Two finance professors out of Appalachian State University, Jarrod Johnstone and Ivan Roten, took a look at Income Based Repayment (IBR) and Public Service Loan Forgiveness (PSLF) and the possible impact this may have on individuals, college tuition and the economy. IBR has been around since 2009 and capped payments at 15% of discretionary income but soon drop to 10%. After 20-25 years of payments, remaining balances will be forgiven, albeit the amount written off will be taxable.
The second program they looked at was Public Service Loan Forgiveness (PSLF) where after 10 years of on-time payments, remaining balances are written off tax free. PSLF can be combined with IBR to offer the lowest possible payments for the 10 years of payments. The discretionary income that payments are based on is the difference between adjusted gross income and 150% of the poverty level. So, that’s the basics of what they looked at, now let’s look at their theories and what this means for us.

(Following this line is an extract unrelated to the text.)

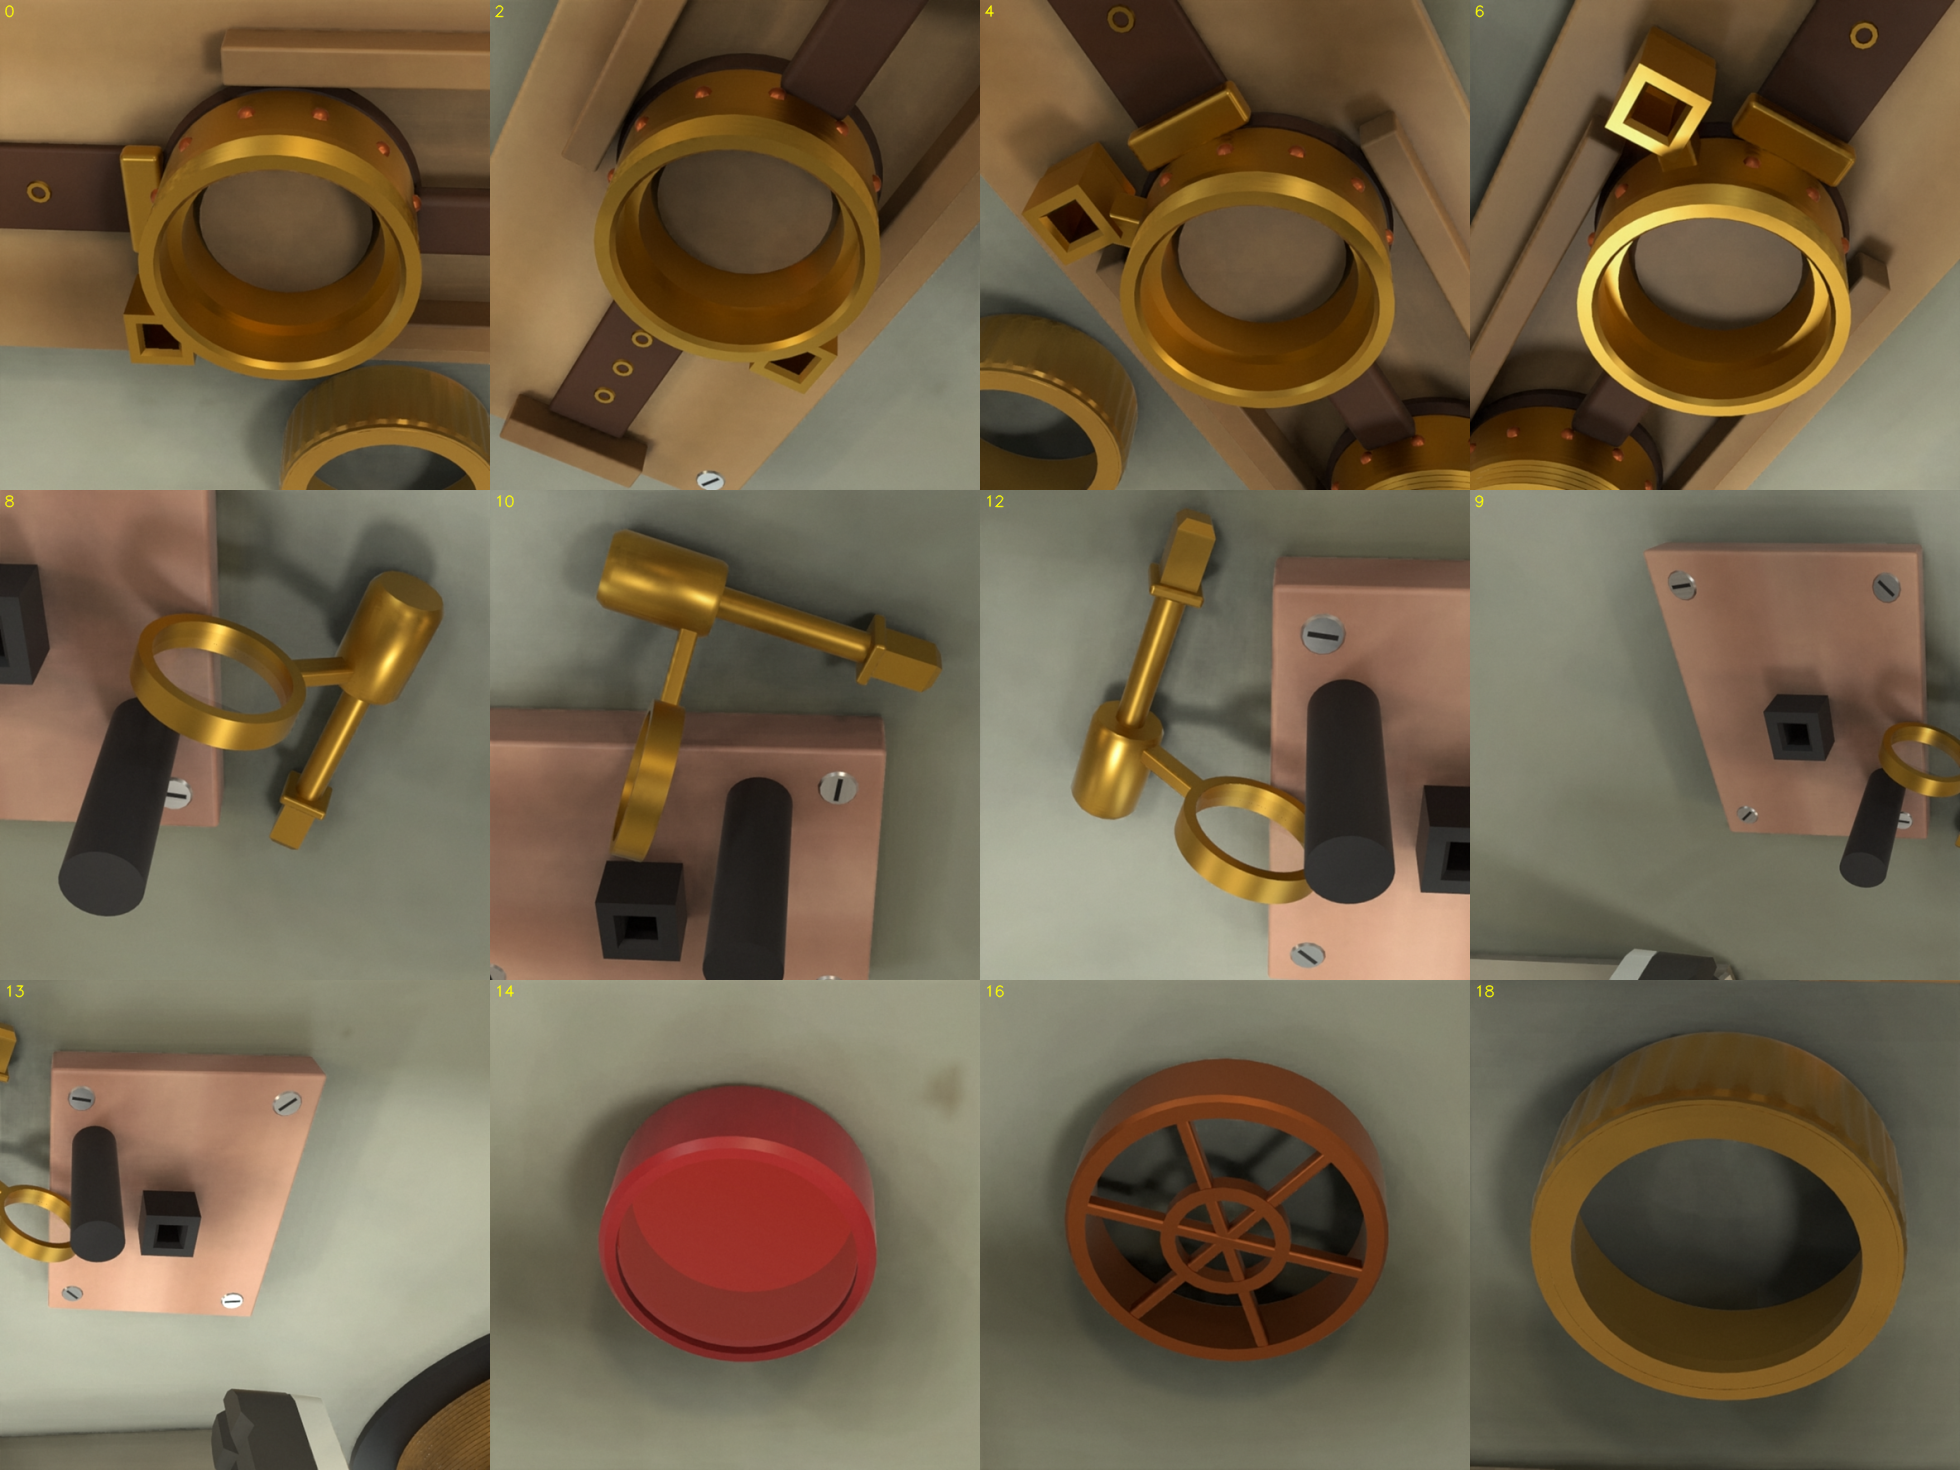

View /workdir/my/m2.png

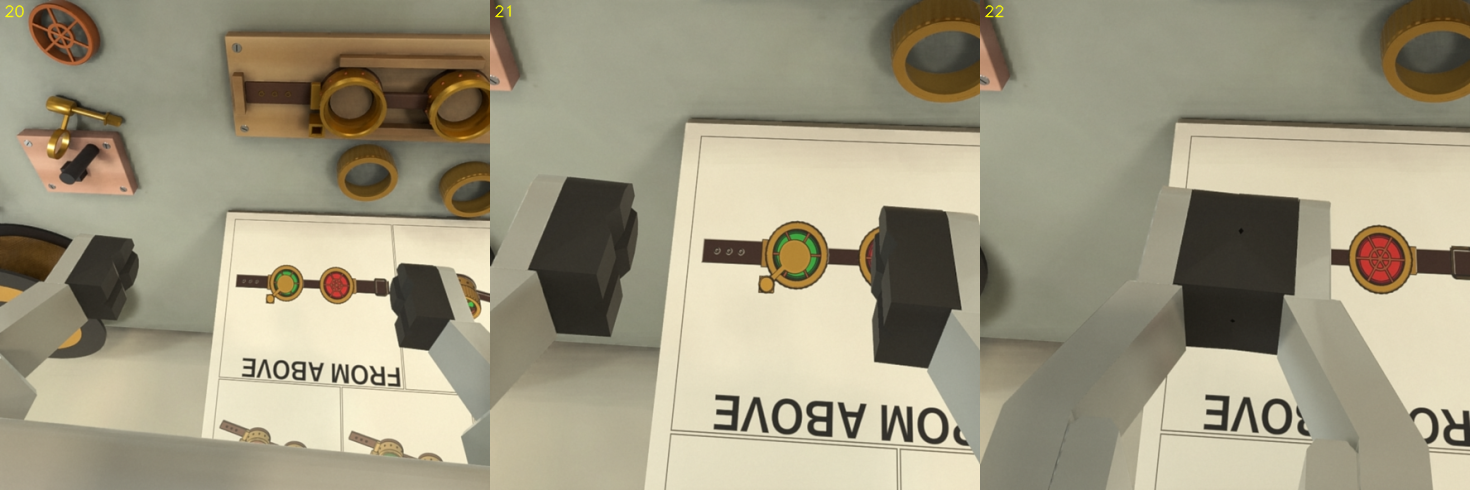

While these are just theories, they are worth considering:
#1 IBR/PSLF make big debt seem more reasonable
Because of the forgiveness components of both of these programs, the professors theorize that these two programs make taking on larger amounts of student loans either more attractive or less problematic than before. This is a problem – people likely should be cautious about taking on a mountain of debt. And what’s more troubling is that people may not realize just how much of a tax hit they’re in for if they have a large amount of student loan debt wiped out under IBR. A $40,000 loan write off could cost you $6,000-$8,000 (or more) in taxes.
#2 IBR teaches you bad debt habits
With IBR, student loans can be the one form of debt where the payment amounts aren’t driven by how much debt you’re in, but rather by your income. Wouldn’t it be great if you could buy a $300,000 house and a $70,000 car and your payments be determined by your income and it would be okay that you bought these on a $35,000 salary? Sounds great, but that’s not how the world works and it’s a bad habit to get into. With this mindset, students may rack up credit card debt they can’t afford and adopt other poor financial practices.
#3 IBR makes bad school choices more attractive to poor students
Many online colleges, shady trade schools and less-than-reputable institutions market themselves to low income and poor students and promise them a “free” education. They can also now promise low monthly payments and loan forgiveness based on IBR. Schools process student loan applications for them and max out what they can borrow. Often, borrowers don’t even know what’s happening, how much debt they’re accumulating and may not end up with a degree or any licensing they can use to get a job. The good news is they can use IBR. The bad news is, they may get no results from their schooling.
#4 IBR can shift the costs of education to the federal government
While it may sound great that the government pays for college, in fact, it’s not financially feasible under our current system and economy. Instead, what happens is that if the government is offering sizable student loans and then writing them off, colleges take advantage and keep hiking up tuition rates. The more the government underwrites the debt, the more colleges will keep increasing the rates. At some point, this system will crumble and then student loans may not be possible for anyone anymore.
If you truly can’t afford your debt, IBR is definitely the way to go. And if you’re just starting to borrow, remember that accumulating the least possible debt is the wisest move. If you can afford your loan payments, we recommend making those plus a little extra to pay off your loans as fast as possible.